И как бы уже для себя, не отрываясь от работы, обобщает:
— У каждого настоящего художника, что бы он ни писал, за какие бы темы он ни брался, должно быть что-то свое, особенно им знаемое, особенно ему дорогое. У Сурикова — Сибирь, у Левитана — Средняя Россия, ну и так далее. Они, конечно, могли писать и итальянские пейзажи и парижские бульвары, но в каждом живет свое заветное, в чем они особенно сильны и в чем им легче выразить себя.
Сеанс пятый. Сегодня Мартирос Сергеевич показал, что у него получается. Признаюсь, я не сумел скрыть своего не разочарования, нет, а некоторого удивления. Разумеется, как водится, принялся довольно настырно хвалить, но в зорких глазах мастера появилось ироническое выражение:
— Не понравилось, да?.. Ну, говорите откровенно.
— Мне кажется, не совсем похоже, что ли.
— Холст — не зеркало, а я — не фотограф, — произнес мастер без тени обиды или огорчения. — По моим портретам не определишь артикул ткани на вашей рубашке и не пересчитаешь волосы на вашей голове. Важно выразить душу, сущность, устремления. Не огорчайтесь. Он еще не закончен, этот портрет. Главное еще не схвачено. Глаза не прописаны… Все будет…

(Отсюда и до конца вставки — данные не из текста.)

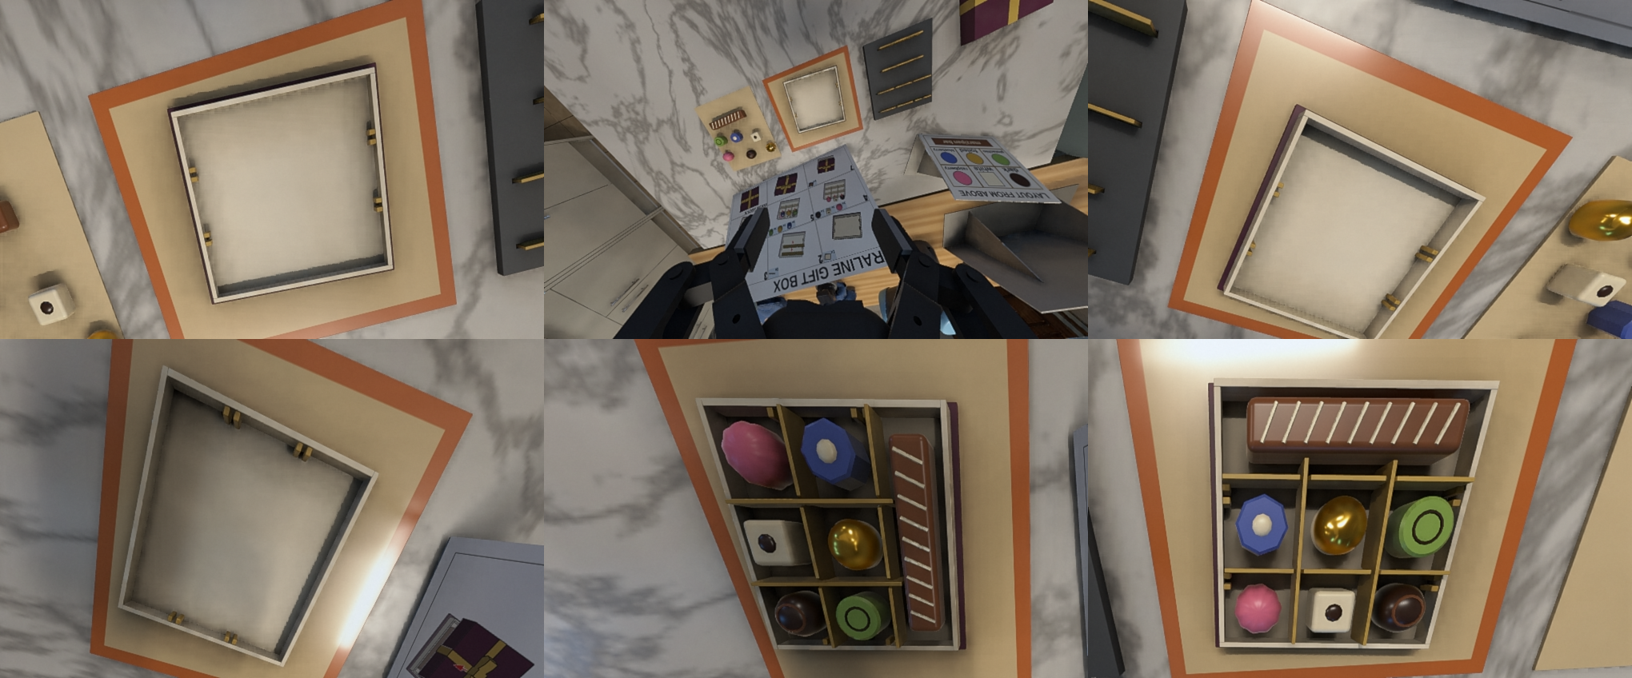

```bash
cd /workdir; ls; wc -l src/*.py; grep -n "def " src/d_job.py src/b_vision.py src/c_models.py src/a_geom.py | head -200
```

На этот раз в минуту отдыха он положил передо мной альбом с репродукциями его портретов. Я долго рассматривал эти портреты и с особым вниманием портрет Е. Чаренца. Я не был знаком с этим прекрасным поэтом, давно уже ушедшим из жизни, но иные стихи его я знал. И именно таким собранным, целеустремленным, строгим к себе и представлял себе этого человека. Стихи как бы слились с живописным образом. Но особенно мне понравился автопортрет самого Сарьяна, своеобразный, может быть, даже единственный в своем роде автопортрет, подобных которому я, во всяком случае, не знаю. Он называется «три возраста». Три Сарьяна в разную пору жизни на фоне широкого армянского пейзажа — горы, облака, контуры горных селений и ближе — шеренги тополей, проглядывающие сквозь наплывы облаков и тумана. И три Сарьяна. Молодой, щеголеватый в крахмальном воротничке; Сарьян средних лет с умудренными глазами, готовыми вобрать весь мир, и наконец Сарьян — мудрый старик со взглядом философа. Он бородат, и у бороды этой своя история. Когда писал он этот портрет, сыновья его были на войне. Он сбрил бороду лишь после победы. Романтично? Да. Ну что ж, и в этом художник остался художником. Так беспощадно расчленив себя на три образа, мастер создал как бы живописную сагу о Сарьяне, повесть о себе, суровую и правдивую. Уверен, что со временем те, кто будет изучать творчество Сарьяна, будут начинать с этой живописной саги.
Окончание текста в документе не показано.